As indicated elsewhere, Jack's accident put an end to the trio. But my dad had health problems too. Shortly after moving to Pound Ridge in 1948, he had a major heart attack and almost died. His heart was seriously damaged; so much so that whenever he had TB x-rays, the person analyzing the test afterward would see this oddly shaped, damaged heart and think that the person must be having a serious heart attack, as no one could live with a heart like that. But he lived 13 more years. He sometimes stopped and rested half way up stairs, but that didn't stop him. He played once in a father/son softball game at Pound Ridge School — and hit a home run. We worried constantly that he would have a heart attack during an activity like that, but it wasn't exertion that brought his end. Instead, his final heart attack came during lunch with a friend. He had been under a lot of stress; he was just completing his first real estate sale.

After his earlier heart attack, he was careful not to push himself too much; but not being able to do so bothered him. I recall when I gave him a gift of bedroom slippers (a gift I thought was especially nice; great, comfy, warm slippers) my mother noted that he didn't like to think of himself in slippers, like a sick person.

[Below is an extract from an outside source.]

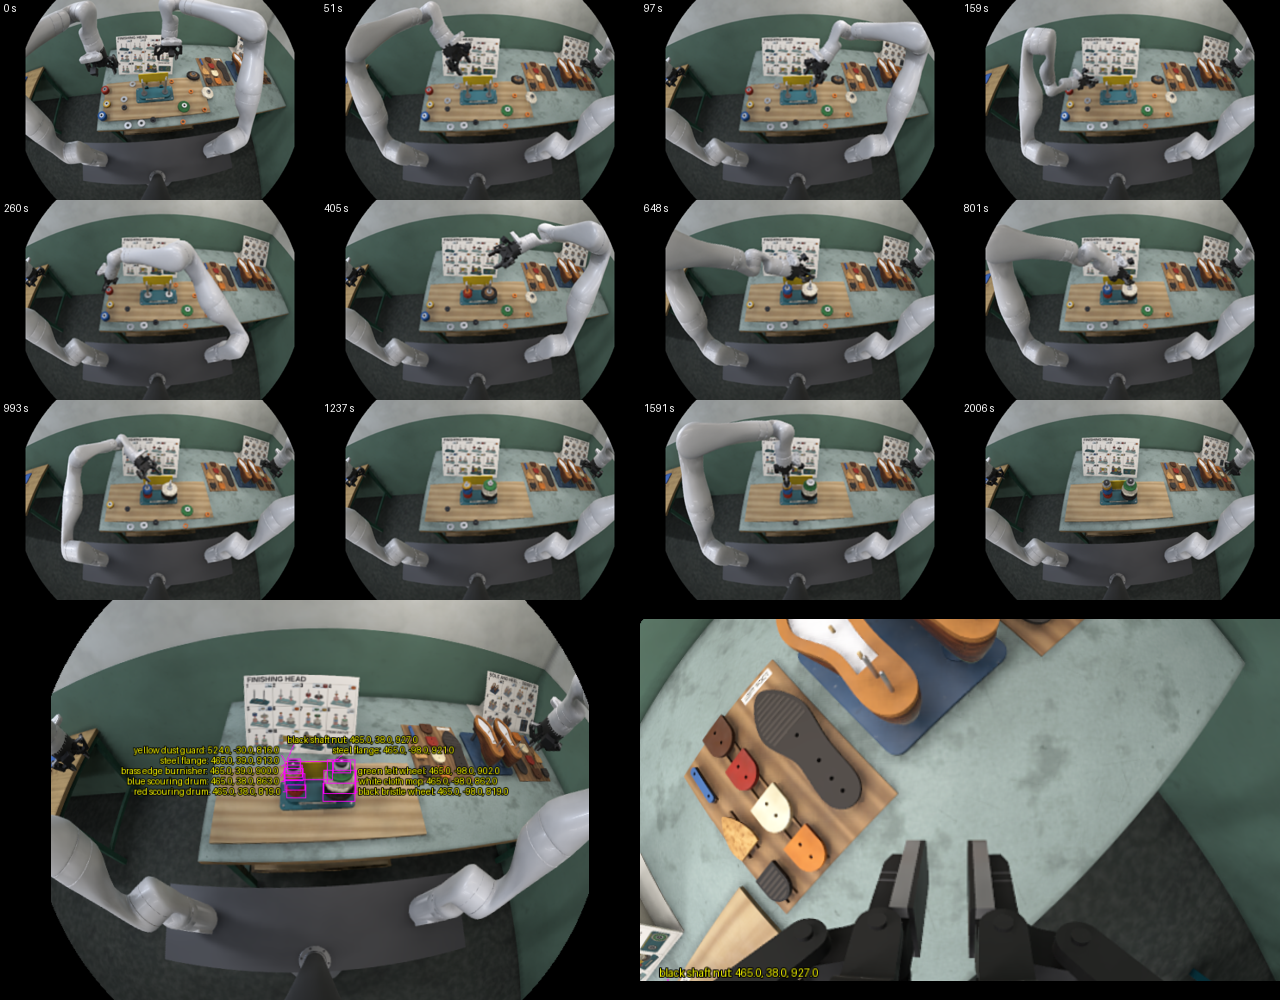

By a couple years after that heart attack my mother was supporting the family with three jobs — and he needed a project. He decided to build a stone patio in front of our home on Stone Hill Road, Rt. 137. Working slowly but hard, he collected fieldstones from the nearby woods, just one or two at a time, and at almost no cost and with no help, built that patio. (He asked us kids to press pennies into the cement; the idea was that they would be conversation pieces in the years to come). By the time he finished, he had strong, hard muscles in his arms again and calluses on his hands — and a real sense of pride.

During the summers, he and my mother would sit out on the patio for hours in the evening and talk. To my memory, they never argued, not once. A couple of years later, when I was in college in the mid-50s, they sold that house and bought a 1794 colonial in the "middle of town," across from what was then Emily Shaw's Inn - a restaurant itself dating back to colonial days. That was when he got into his small, struggling real estate business, served on the Board of Assessors, and was a Trustee of the Pound Ridge Community Church — a much loved man in the community. When he died, in 1961, the town honored him with The Good Neighbor Award; my mother had been the first recipient in the mid '50s. After his death, my mother, Lois Landt, was elected Town Clerk, using our house both as a home and an office, and remained Town Clerk until her death in 1972.

My father was especially proud of a phrase he originated when they moved into the 1794 colonial. He referred to his real estate office as being "in the heart of the hamlet." Both my parents were honored by the town naming a new road, Landt Lane, in their honor. They are buried in a little plot in the old town cemetery. That hilly site is near the Pound Ridge Town House, from which town business is now conducted, and just down the road from the heart of the hamlet.